Men reaches a point that begins to overstep, feeling less like a smart inversion of expectations that empowers female protagonists and more like another in a line of films that men shouldn’t be making in the first place. The film is crafted around the way that women suffer through an existence marked by every man in their surrounding exuding a threatening aura, every word edging towards male victimization, every action another in a long list of institutional failures to protect them – and this framing never quite justifies its own existence, a lingering taste of bitterness that this particular story wasn’t crafted from the correct perspective. It offers a difficult contradiction as it simmers in the mind, especially as it remains a brutally effective piece of horror cinema despite it all.
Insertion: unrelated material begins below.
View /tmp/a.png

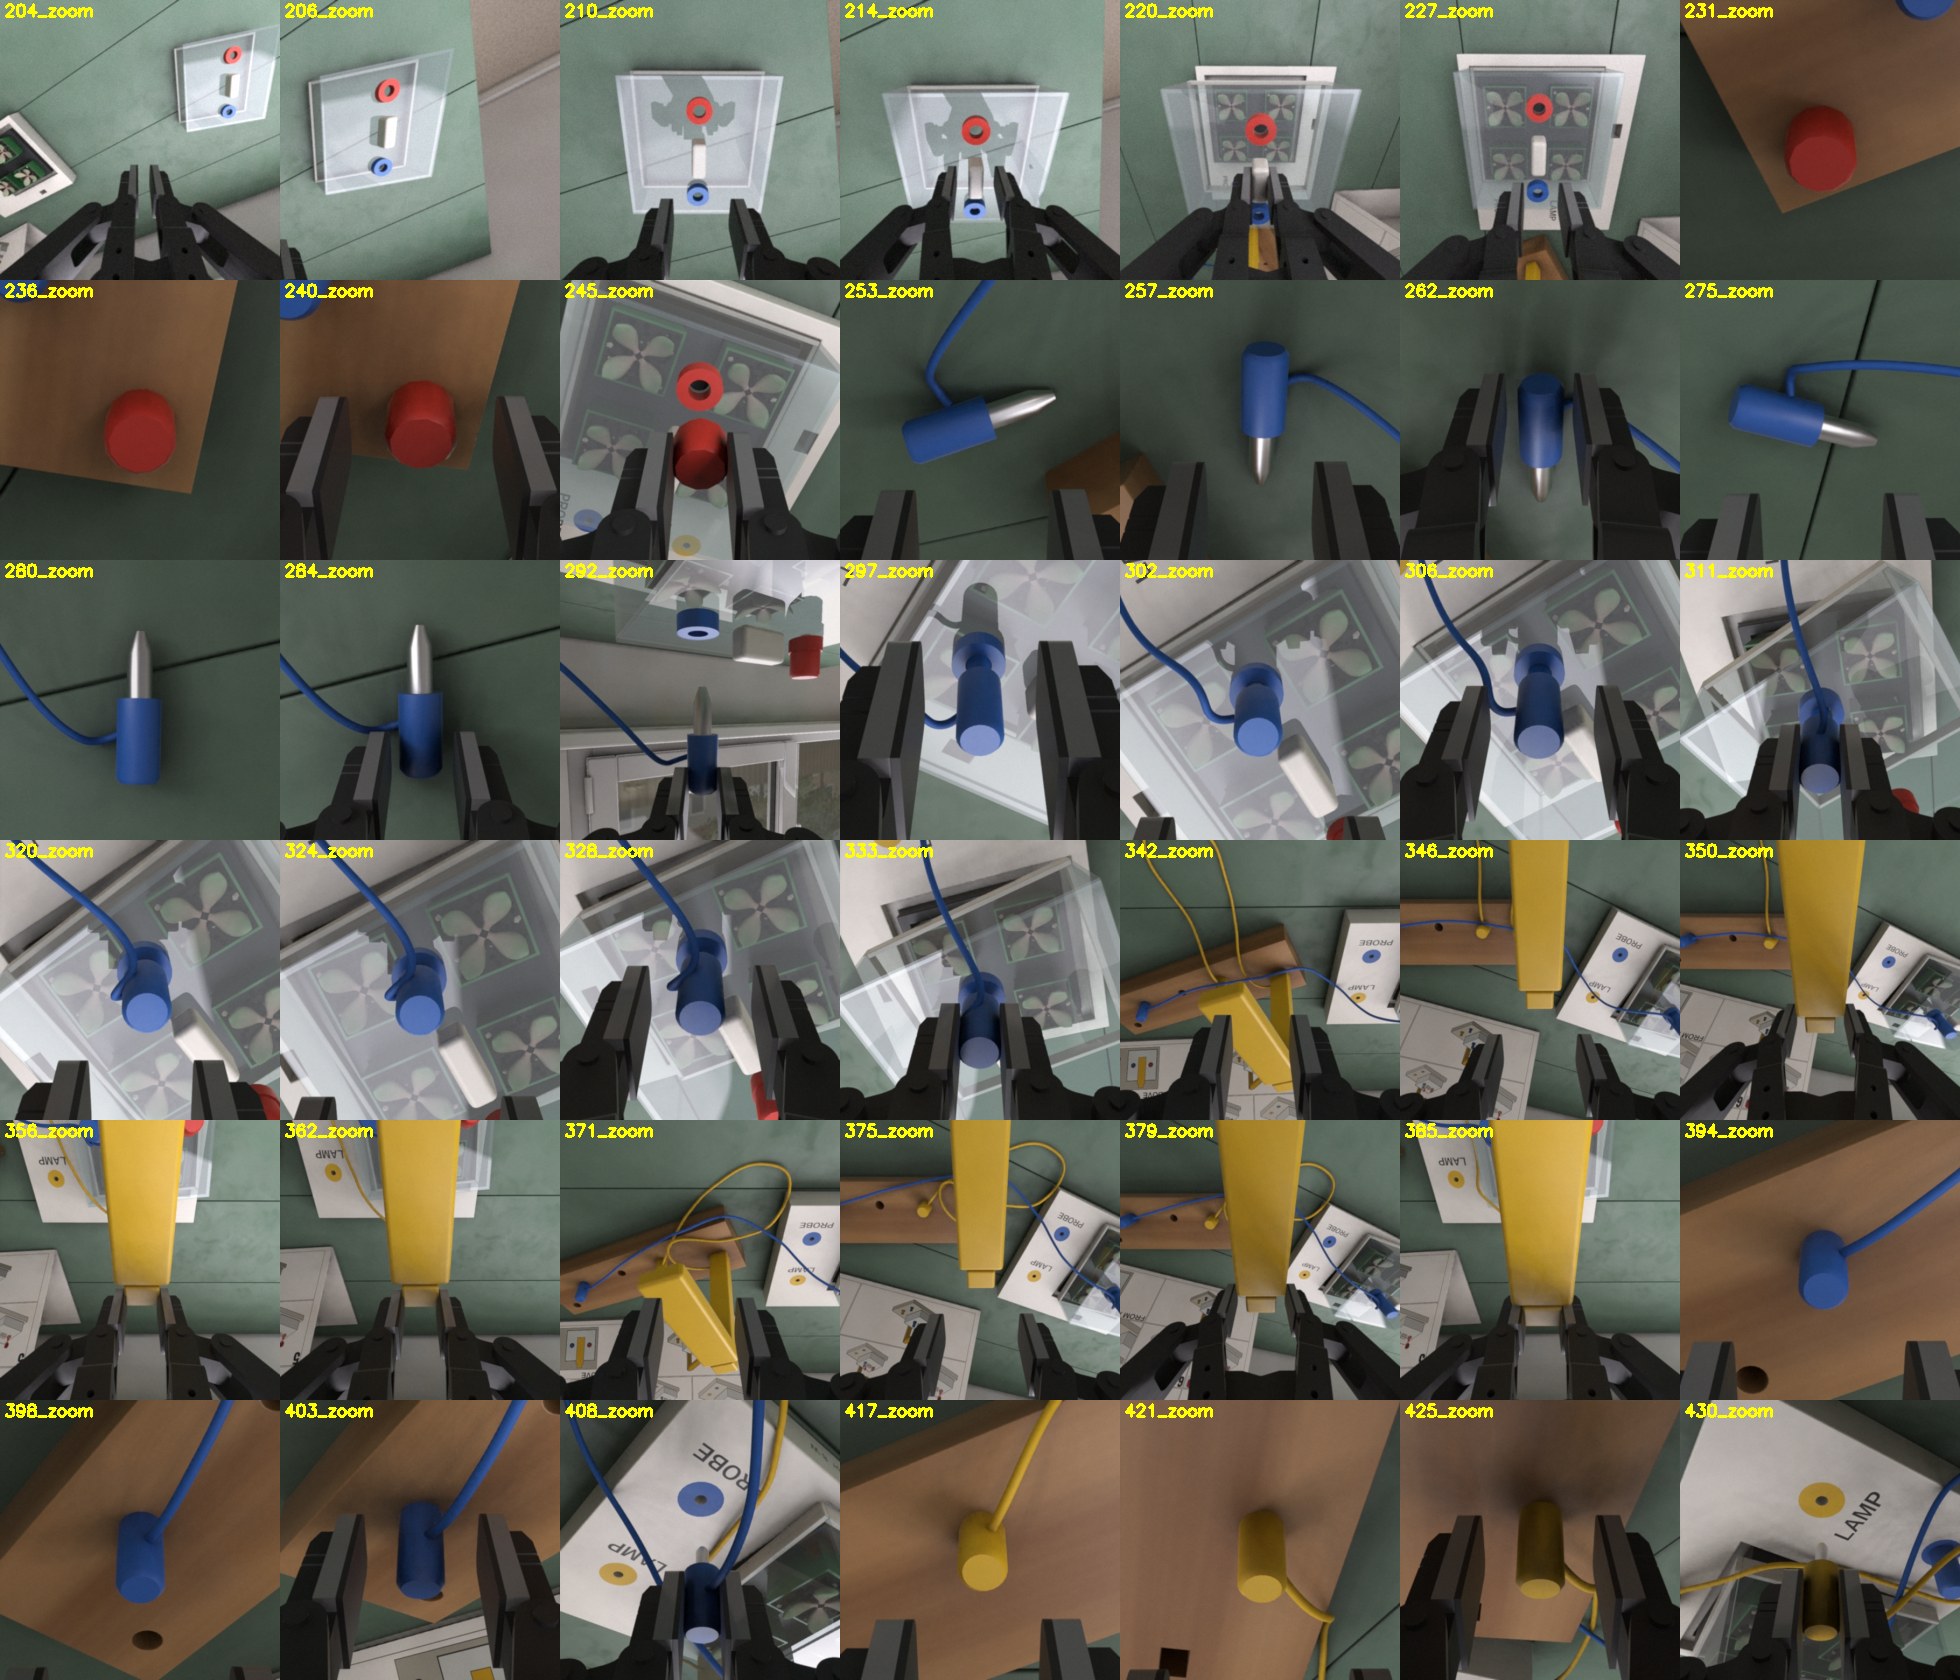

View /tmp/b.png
As the flower of the film blooms, soaked in crimson with a fascinating blend of folk horror, body horror, and home invasion at its center, it becomes increasingly hypnotic, weaving occult mythology and grotesque violence into its rapidly accelerating insanity.

Men. Dir. Alex Garland.

The dread is potent and saturates the celluloid, constantly maneuvering through an ever-shifting and ethereal space where the film’s final destination is repeatedly shrouded and unattainable, a puzzle you’ll repeatedly attempt to solve until the realization sinks in that you have no idea where any of it is going to end up. Never framed with explicit malice, the imagery of the innocuous and vibrantly colored countryside is often shot with a warm and wide eye, feeling oddly comparable to the reverence with which Iranian cinema holds landscapes, further highlighting the impending terror as violence and dread quietly inserts itself in the corners of the frame. The cosmic isolation bears down as Harper moves through the town, the film’s motif of repetition slowly revealing itself as Rory Kinnear becomes the face of every man, whether a corrupted vicar, an abrasive cop, or a naked man covered in blisters and scars emerging from the woods.

It’s all effectively circular, each of Harper’s experiences of increasing horrors feeding back into her internal battle wrestling with the final moments of James’ life, trying to free herself of the culturally imposed guilt that her actions drove his downfall in any way. As it winds itself up it never loses sight of returning to that final emotional resonance to close Harper’s personal arc, even within the cacophonic nightmare that is the film’s final act, an adrenaline-injected dose of pure insanity that nearly overpowers the rest of the film with its searing imagery. Through all the blood and madness, the thematic bluntness teeters back and forth between being obnoxiously on the nose and effectively straightforward, a hard line to walk that it never quite lands neatly on in either direction, and while its messaging is ultimately well stated it fails to offer anything of particular depth, often revelling in simple notions of the inescapable gravity of male-dominated spaces and the infinite death and rebirth of masculinity as a caustic and destructive force. It’s a frustrating contradiction, a supremely well crafted film with a weak foundation, from a voice that doesn’t belong in the conversation. Between the lines it certainly offers multitudes of avenues to unpack its rich mythological edges, but the surface isn’t quite sharp enough to sell that unpacking as worthwhile. Men may shout its statements full bore with no restraint, but it’s not additive or truly deconstructive, nothing more than an echo returning back to itself in a dark void.